Do ponto de vista histórico, seria necessário retomar o fio condutor do que aconteceu nas 1960 e 1970 - le christianisme éclaté, sugeria Michel de Certeau cinquenta anos atrás, com um diagnóstico que ia além o contexto original francês. A ruptura da tradição não atinge apenas aqueles que deixaram o perímetro da igreja, mas também aqueles que permaneceram, especialmente se ancorados em módulos em vias de dissolução.

Para entender isso, seria útil entender o que realmente acontece na transmissão da fé a partir das gerações mais jovens e das mulheres. Armando Matteo tentou fazê-lo cerca de dez anos atrás, mas o que era um estímulo à pesquisa e à compreensão tornou -se quase um incômodo, eventualmente substituído por algo mais tranquilizador. As investigações talvez não cheguem aos pontos cruciais, mas, se bem conduzidas e abrangentes, podem ajudar a circunscrevê-los, desde que passem pelo confronto e pelo debate aberto.

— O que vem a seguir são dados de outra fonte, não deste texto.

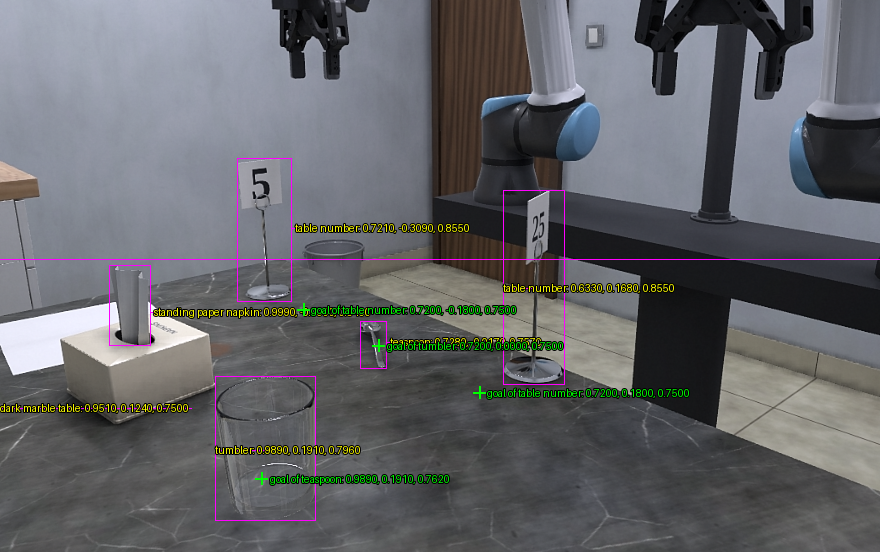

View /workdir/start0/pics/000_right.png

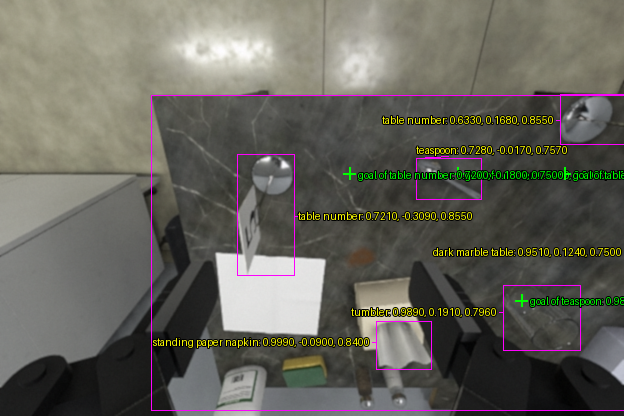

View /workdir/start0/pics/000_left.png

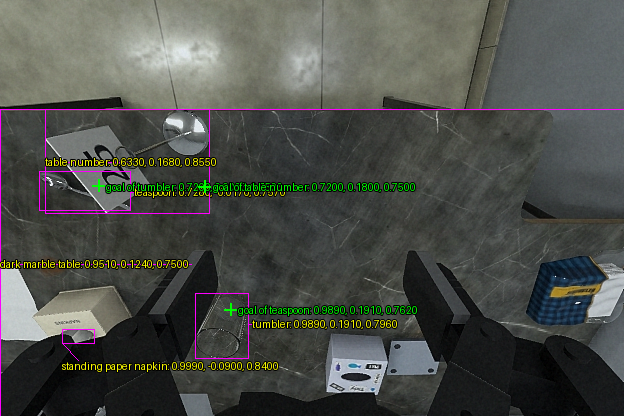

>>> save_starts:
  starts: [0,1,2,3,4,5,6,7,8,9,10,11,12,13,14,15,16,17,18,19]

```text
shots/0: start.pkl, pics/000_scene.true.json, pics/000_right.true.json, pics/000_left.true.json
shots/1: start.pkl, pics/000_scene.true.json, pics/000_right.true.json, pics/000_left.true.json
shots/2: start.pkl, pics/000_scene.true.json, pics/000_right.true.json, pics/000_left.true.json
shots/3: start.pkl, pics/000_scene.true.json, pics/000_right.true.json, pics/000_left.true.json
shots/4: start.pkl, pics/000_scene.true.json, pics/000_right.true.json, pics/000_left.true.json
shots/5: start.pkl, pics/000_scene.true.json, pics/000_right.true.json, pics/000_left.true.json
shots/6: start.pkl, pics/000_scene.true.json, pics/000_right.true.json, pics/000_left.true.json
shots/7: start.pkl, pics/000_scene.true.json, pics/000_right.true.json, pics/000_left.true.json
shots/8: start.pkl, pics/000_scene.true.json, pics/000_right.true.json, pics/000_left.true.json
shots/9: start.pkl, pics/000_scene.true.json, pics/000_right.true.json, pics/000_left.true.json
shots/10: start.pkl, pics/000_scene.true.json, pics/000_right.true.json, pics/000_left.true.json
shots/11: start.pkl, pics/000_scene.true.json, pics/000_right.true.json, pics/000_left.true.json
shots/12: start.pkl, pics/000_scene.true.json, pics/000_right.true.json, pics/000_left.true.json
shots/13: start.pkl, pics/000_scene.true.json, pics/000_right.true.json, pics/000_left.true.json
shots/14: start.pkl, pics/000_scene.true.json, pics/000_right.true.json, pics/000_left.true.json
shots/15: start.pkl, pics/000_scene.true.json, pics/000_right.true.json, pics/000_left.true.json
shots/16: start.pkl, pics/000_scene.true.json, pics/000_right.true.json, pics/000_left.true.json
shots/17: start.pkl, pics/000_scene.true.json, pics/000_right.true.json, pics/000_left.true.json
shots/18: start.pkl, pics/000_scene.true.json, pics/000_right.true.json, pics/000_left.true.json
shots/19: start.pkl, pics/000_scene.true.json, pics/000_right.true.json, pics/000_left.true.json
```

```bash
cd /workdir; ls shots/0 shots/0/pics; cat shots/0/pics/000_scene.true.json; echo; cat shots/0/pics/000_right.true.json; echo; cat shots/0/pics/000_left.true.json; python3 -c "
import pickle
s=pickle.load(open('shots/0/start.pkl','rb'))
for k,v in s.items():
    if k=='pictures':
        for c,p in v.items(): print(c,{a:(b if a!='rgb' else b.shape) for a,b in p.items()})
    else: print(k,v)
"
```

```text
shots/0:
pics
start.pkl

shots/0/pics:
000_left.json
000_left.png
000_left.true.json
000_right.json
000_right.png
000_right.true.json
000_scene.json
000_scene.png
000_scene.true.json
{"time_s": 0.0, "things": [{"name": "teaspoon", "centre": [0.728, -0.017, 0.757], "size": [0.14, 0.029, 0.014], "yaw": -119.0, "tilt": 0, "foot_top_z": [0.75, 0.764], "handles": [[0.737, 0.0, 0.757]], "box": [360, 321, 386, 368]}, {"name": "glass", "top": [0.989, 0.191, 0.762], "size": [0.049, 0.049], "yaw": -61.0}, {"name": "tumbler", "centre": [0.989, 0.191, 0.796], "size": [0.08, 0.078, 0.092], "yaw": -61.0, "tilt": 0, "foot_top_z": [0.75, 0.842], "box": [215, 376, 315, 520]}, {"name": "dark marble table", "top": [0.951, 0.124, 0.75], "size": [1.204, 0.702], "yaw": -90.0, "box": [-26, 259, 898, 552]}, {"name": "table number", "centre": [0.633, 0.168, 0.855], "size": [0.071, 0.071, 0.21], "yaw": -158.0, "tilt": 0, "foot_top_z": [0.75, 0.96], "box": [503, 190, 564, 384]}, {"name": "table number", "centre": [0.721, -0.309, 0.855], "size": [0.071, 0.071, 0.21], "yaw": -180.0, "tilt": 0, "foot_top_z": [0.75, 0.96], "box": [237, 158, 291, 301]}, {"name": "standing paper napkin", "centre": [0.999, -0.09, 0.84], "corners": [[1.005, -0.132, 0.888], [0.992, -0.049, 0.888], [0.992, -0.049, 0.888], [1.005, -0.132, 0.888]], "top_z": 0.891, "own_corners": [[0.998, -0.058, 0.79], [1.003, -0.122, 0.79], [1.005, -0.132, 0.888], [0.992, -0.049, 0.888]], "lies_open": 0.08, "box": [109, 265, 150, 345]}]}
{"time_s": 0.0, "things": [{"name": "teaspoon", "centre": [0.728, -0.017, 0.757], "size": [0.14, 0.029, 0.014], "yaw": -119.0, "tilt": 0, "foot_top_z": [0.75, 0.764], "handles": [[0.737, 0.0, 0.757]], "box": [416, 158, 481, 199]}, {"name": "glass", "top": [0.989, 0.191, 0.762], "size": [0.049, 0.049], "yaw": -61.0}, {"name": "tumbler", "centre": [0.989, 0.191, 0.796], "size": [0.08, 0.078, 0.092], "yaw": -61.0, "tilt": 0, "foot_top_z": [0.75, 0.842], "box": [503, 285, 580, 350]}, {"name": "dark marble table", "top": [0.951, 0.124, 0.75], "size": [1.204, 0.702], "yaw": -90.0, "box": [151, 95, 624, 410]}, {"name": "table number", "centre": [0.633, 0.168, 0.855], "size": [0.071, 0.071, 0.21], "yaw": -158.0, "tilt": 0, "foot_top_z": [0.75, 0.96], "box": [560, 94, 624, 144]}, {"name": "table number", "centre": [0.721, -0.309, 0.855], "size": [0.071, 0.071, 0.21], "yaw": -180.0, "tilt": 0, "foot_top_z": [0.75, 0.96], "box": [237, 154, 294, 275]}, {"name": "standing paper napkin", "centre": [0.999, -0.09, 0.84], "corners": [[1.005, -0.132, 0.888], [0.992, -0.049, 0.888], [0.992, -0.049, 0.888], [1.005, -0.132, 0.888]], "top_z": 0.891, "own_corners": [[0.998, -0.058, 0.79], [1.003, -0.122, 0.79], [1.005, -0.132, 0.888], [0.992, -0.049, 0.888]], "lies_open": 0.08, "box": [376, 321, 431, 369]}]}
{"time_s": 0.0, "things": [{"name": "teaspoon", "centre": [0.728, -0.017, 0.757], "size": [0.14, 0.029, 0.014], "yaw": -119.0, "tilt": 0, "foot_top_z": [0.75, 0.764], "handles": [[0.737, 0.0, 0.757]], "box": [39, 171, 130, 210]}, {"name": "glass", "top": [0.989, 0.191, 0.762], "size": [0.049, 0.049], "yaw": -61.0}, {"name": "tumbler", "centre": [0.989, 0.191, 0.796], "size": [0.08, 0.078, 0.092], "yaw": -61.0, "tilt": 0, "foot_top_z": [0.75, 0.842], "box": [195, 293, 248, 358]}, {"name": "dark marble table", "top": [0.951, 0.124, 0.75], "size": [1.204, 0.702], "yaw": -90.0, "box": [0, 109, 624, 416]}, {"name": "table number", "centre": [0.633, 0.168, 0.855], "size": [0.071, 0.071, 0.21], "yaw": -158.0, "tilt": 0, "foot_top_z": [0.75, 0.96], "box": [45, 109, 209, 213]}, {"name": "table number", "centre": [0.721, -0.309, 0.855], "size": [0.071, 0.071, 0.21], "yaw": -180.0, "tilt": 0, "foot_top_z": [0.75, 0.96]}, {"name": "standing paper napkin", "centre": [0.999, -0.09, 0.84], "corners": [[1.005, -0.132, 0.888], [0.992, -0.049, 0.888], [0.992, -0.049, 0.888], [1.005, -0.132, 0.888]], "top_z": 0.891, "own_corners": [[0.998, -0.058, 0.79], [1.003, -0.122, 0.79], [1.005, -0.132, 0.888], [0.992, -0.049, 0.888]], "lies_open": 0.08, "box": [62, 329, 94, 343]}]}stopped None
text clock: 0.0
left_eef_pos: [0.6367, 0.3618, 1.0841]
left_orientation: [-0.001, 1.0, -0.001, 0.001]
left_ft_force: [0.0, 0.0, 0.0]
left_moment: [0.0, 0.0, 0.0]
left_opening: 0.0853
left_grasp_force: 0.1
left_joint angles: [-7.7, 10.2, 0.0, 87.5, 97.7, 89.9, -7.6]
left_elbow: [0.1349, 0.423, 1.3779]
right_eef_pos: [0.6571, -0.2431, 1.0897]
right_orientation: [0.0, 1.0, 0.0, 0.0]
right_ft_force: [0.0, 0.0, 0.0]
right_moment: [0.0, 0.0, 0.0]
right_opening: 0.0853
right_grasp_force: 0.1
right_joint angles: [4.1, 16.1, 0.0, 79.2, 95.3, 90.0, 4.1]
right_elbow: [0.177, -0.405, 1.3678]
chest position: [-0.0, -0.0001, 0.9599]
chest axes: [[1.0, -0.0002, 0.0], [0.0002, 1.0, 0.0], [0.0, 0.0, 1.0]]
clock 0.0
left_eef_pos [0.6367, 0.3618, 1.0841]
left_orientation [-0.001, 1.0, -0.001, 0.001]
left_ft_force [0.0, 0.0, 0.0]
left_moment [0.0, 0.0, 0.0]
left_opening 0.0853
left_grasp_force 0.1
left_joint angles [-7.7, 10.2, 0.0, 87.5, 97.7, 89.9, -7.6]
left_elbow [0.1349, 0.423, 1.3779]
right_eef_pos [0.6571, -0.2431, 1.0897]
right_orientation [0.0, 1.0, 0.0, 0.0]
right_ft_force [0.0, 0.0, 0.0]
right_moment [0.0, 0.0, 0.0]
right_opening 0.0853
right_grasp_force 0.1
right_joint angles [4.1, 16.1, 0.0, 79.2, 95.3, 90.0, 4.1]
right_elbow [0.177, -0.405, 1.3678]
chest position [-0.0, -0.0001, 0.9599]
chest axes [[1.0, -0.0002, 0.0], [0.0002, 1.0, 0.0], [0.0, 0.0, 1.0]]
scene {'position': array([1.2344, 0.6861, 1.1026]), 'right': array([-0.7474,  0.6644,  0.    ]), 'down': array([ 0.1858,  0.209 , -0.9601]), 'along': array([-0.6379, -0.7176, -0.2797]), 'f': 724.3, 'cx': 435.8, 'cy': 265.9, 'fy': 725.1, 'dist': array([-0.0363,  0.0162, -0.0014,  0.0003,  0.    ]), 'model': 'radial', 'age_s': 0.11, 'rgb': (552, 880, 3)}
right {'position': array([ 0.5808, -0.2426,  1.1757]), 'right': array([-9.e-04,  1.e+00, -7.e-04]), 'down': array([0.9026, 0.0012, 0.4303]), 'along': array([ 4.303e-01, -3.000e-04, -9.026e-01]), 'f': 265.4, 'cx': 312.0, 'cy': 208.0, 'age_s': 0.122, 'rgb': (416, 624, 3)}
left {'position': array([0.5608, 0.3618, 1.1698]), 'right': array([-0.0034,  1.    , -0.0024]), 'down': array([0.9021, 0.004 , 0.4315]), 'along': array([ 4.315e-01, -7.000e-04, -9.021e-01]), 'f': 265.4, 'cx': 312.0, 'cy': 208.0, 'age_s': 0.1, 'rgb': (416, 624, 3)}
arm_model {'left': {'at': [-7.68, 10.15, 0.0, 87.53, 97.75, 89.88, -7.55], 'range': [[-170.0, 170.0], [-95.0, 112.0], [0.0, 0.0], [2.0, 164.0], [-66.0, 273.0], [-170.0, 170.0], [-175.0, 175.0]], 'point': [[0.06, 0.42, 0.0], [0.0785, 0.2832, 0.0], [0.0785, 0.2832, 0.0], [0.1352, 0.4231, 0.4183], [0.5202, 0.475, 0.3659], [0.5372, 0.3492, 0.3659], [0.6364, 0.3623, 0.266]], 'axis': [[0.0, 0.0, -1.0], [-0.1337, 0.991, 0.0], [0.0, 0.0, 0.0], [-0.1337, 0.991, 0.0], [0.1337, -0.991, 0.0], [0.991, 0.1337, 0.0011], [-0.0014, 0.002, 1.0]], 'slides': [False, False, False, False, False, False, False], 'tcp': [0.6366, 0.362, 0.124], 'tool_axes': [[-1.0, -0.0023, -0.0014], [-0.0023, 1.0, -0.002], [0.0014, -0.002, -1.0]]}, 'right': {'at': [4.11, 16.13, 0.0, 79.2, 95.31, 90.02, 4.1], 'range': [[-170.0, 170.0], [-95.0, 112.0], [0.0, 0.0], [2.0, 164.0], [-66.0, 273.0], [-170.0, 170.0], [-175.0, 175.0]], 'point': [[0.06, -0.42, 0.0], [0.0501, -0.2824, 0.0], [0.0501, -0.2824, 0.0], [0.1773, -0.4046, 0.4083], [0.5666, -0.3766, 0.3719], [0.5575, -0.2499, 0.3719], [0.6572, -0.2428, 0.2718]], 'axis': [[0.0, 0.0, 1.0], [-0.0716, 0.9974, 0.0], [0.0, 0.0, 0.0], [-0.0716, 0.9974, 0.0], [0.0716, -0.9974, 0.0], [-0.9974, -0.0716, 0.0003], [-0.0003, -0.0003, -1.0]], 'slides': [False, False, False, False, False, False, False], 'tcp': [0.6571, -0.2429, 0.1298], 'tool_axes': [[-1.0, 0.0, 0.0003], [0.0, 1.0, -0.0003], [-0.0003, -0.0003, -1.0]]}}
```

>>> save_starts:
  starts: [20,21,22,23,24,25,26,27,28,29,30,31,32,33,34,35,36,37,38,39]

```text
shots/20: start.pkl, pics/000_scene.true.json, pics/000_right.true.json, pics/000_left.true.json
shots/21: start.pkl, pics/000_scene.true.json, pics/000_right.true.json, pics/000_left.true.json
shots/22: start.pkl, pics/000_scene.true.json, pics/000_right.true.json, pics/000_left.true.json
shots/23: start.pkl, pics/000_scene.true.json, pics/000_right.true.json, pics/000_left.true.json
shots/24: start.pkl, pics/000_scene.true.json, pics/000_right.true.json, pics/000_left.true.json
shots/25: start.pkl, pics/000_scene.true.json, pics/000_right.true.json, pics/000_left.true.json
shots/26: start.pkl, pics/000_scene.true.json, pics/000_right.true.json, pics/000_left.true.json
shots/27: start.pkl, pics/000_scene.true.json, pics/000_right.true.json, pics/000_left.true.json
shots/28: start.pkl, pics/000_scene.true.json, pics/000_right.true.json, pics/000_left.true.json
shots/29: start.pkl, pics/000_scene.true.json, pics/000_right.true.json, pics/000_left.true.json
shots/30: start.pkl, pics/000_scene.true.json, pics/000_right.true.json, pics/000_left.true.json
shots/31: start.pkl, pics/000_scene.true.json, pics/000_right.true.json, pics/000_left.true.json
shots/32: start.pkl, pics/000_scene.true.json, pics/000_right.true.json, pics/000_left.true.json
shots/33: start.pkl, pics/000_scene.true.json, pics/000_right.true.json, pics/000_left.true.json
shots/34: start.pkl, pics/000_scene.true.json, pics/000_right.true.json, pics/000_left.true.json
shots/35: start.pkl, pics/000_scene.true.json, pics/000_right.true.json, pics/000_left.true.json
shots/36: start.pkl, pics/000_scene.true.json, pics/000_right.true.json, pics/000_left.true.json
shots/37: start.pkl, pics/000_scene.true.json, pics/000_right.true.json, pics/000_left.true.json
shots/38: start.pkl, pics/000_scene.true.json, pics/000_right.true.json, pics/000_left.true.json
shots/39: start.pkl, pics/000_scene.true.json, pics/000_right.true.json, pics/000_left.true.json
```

O nosso tempo, o mais recente, tornou-se em muitos aspectos impermeável ao poder do Evangelho e não é alheio a uma inquietante e irreprimível questão apocalíptica (Lc 18,8); por outro lado, há algo de inadequado na forma de apresentá-la e propô-la, não tanto no plano catequético e doutrinal, mas sim na forma de vida em que se deveria encarnar.

De Certeau se propunha a tratar a respeito, transformando a ruptura em uma "ruptura instauradora". Somente o reconhecimento da ruptura, na sua extensão e nas suas implicações, pode permitir a instauração – que agora tem de enfrentar as mudanças induzidas pela razão digital, que introduzem formas agudas de dessimbolização e desinstitucionalização.

A pesquisa começou

Nesta pesquisa não se começa do zero, há esboços oferecidos por meditações respeitadas. Podemos apontar duas. Timothy Radcliffe nos convida de forma tão pacata quanto exigente a Accendere l’immaginazione (Acender a imaginação, em tradução livre, Emi 2021), para “escapar da reclusão para buscar ar puro” e “estar vivos em Deus”. O desafio joga-se na imaginação e em imaginar o real, mesmo aquele eclesial. Sem imaginação, o talento acaba intacto e morto enterrado.

Em uma orientação mais exigente move-se a extrema reflexão de Maurice Bellet, com Il Messia Crocifisso. Scandalo e follia (O Messias crucificado. Escândalo e loucura, em tradução livre, Queriniana 2022), na tentativa de dizer e viver a mensagem do Evangelho de uma forma nova, por caminhos não trilhadas e de difícil acesso. Embora de maneira diferente, o Evangelho, escândalo e loucura, sabedoria e força, era inatual tanto em Corinto em 53/54 d. C. quanto hoje, tanto fora como dentro da comunidade cristã.